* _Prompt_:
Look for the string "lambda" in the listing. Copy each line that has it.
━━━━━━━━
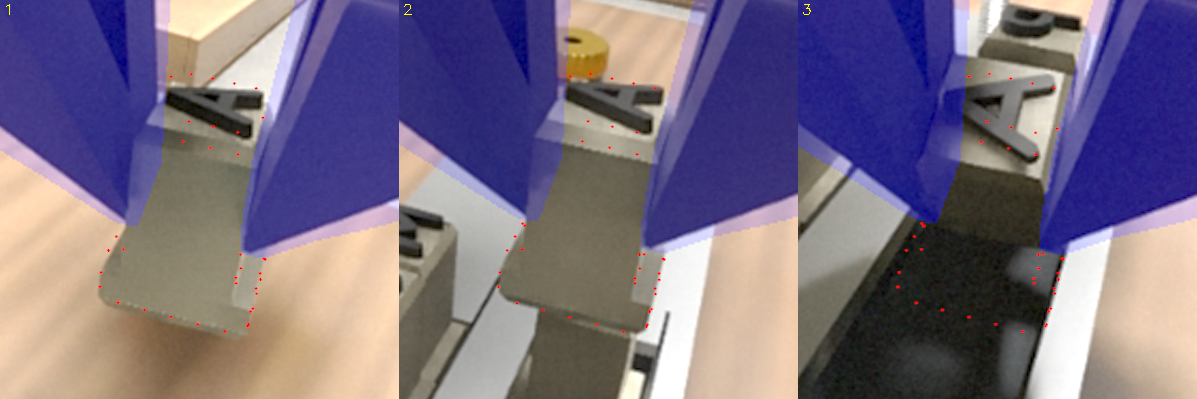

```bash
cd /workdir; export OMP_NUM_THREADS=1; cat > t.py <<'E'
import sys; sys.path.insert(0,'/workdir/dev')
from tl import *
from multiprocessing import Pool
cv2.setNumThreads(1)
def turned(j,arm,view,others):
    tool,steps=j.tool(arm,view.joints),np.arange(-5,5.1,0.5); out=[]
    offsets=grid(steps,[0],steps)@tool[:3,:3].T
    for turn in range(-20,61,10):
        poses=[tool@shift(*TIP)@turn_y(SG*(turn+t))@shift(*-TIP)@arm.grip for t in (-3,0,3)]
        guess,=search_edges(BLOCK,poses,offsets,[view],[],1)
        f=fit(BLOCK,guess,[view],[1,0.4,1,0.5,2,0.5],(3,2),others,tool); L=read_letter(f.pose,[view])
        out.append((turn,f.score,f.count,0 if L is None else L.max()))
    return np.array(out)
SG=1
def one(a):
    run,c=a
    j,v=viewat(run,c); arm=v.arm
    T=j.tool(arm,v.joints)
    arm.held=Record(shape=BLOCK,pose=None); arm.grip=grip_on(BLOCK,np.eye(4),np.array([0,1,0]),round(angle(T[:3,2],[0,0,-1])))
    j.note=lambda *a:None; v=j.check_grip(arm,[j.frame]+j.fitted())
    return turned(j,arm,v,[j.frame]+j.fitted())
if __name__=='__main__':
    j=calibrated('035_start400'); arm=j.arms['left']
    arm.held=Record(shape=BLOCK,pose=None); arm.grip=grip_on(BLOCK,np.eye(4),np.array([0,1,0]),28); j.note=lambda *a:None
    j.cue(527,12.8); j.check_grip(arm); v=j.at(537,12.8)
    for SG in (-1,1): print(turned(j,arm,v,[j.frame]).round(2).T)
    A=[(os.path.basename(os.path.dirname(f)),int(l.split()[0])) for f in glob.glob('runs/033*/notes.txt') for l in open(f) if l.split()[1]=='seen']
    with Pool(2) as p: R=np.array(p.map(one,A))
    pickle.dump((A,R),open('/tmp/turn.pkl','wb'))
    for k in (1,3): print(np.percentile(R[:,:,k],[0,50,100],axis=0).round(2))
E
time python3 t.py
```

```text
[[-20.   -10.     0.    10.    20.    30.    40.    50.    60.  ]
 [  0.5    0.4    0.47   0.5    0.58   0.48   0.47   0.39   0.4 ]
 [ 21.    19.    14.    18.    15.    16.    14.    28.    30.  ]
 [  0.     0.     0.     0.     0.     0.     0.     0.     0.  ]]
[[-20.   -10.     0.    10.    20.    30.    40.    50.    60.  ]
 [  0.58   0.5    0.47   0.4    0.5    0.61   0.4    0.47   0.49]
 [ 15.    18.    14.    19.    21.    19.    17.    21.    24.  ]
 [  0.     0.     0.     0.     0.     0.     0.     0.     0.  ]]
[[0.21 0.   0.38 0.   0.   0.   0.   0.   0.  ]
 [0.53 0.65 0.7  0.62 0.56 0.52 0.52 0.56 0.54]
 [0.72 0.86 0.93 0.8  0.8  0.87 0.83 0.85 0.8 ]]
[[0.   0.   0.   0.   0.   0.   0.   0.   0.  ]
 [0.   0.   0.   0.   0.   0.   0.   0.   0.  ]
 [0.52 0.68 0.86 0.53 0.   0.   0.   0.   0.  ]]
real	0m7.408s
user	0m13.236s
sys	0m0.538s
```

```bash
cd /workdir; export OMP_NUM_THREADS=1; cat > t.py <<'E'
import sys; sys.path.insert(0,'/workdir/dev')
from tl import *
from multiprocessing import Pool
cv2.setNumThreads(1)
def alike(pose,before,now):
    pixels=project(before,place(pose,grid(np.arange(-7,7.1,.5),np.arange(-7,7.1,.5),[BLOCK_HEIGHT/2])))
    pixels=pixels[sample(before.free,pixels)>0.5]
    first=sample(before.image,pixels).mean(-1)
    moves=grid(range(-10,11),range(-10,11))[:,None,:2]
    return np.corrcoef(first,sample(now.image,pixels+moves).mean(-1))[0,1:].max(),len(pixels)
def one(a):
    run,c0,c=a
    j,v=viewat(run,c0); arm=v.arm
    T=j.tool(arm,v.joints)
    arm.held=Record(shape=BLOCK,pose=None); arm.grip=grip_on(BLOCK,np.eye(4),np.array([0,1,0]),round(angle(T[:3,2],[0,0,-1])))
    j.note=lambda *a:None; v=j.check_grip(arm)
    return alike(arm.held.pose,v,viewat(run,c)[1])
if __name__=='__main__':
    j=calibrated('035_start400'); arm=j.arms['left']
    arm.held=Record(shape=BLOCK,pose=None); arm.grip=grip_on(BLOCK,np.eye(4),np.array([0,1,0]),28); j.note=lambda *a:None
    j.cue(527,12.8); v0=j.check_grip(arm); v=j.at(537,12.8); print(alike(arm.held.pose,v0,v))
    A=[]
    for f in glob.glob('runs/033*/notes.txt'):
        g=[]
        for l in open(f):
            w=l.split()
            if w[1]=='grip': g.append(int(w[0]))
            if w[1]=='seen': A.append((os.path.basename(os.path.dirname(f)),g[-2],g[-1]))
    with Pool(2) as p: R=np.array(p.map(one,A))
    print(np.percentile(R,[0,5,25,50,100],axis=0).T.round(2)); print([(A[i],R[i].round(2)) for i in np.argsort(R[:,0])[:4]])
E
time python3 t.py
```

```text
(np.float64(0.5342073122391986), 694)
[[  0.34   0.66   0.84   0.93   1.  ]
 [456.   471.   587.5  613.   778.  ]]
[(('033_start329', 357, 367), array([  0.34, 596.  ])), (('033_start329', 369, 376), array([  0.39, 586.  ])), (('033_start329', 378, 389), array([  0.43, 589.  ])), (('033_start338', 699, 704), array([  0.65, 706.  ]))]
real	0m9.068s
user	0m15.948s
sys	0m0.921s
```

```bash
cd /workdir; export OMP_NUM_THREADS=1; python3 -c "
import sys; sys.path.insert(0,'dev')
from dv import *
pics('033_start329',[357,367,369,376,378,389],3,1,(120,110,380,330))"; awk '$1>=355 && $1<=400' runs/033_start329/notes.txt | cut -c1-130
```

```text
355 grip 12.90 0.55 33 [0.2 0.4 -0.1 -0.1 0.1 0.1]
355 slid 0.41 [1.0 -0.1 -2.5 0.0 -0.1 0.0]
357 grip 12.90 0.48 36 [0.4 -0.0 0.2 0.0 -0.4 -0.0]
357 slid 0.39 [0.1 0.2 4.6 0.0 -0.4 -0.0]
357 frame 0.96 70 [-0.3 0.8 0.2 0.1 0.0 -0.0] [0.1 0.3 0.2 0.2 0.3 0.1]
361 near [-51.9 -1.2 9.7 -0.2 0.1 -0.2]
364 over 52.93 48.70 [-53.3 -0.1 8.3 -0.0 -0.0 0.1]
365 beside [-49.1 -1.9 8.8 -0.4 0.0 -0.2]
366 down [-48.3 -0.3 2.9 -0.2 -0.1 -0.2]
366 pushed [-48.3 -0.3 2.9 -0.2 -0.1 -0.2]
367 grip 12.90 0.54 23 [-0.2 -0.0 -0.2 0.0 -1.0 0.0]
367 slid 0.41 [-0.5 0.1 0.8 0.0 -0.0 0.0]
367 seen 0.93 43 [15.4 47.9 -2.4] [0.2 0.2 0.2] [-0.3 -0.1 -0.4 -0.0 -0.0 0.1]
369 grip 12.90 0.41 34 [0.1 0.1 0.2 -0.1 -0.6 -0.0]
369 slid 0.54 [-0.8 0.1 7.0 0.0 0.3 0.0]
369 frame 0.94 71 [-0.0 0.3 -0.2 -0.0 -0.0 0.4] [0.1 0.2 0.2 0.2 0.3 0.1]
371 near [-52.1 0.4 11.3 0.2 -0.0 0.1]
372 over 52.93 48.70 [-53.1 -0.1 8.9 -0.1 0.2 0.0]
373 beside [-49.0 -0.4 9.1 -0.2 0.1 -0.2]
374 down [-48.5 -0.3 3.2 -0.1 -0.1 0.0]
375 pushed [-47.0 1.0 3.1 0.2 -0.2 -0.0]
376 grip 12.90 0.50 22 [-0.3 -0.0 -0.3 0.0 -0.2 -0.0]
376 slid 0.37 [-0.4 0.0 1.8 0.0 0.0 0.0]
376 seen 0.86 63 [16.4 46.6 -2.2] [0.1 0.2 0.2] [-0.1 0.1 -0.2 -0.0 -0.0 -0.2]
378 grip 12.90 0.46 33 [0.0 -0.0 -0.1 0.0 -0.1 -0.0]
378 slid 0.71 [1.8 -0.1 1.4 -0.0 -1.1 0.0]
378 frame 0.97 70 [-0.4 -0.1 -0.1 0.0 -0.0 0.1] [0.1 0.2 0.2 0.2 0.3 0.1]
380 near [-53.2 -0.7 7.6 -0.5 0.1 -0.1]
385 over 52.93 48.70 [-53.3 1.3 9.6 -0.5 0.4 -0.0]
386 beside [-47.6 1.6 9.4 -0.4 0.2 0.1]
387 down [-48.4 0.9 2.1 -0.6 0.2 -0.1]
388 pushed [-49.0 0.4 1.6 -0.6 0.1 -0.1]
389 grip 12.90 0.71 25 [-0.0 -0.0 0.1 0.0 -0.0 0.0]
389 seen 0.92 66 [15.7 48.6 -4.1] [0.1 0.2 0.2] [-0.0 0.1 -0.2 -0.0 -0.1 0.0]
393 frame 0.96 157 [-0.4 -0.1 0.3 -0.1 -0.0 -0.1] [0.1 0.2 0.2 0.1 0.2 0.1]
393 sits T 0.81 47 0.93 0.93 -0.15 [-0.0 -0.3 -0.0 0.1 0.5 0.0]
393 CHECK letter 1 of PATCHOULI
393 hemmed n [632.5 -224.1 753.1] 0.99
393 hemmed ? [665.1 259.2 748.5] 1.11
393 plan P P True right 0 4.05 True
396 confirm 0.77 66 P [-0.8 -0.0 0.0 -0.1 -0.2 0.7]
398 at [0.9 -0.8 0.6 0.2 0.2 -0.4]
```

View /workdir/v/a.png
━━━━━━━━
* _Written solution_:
    j.note=lambda *a:None; v=j.check_grip(arm,[j.frame]+j.fitted())
    arm.held=Record(shape=BLOCK,pose=None); arm.grip=grip_on(BLOCK,np.eye(4),np.array([0,1,0]),28); j.note=lambda *a:None
    j.note=lambda *a:None; v=j.check_grip(arm)
    arm.held=Record(shape=BLOCK,pose=None); arm.grip=grip_on(BLOCK,np.eye(4),np.array([0,1,0]),28); j.note=lambda *a:None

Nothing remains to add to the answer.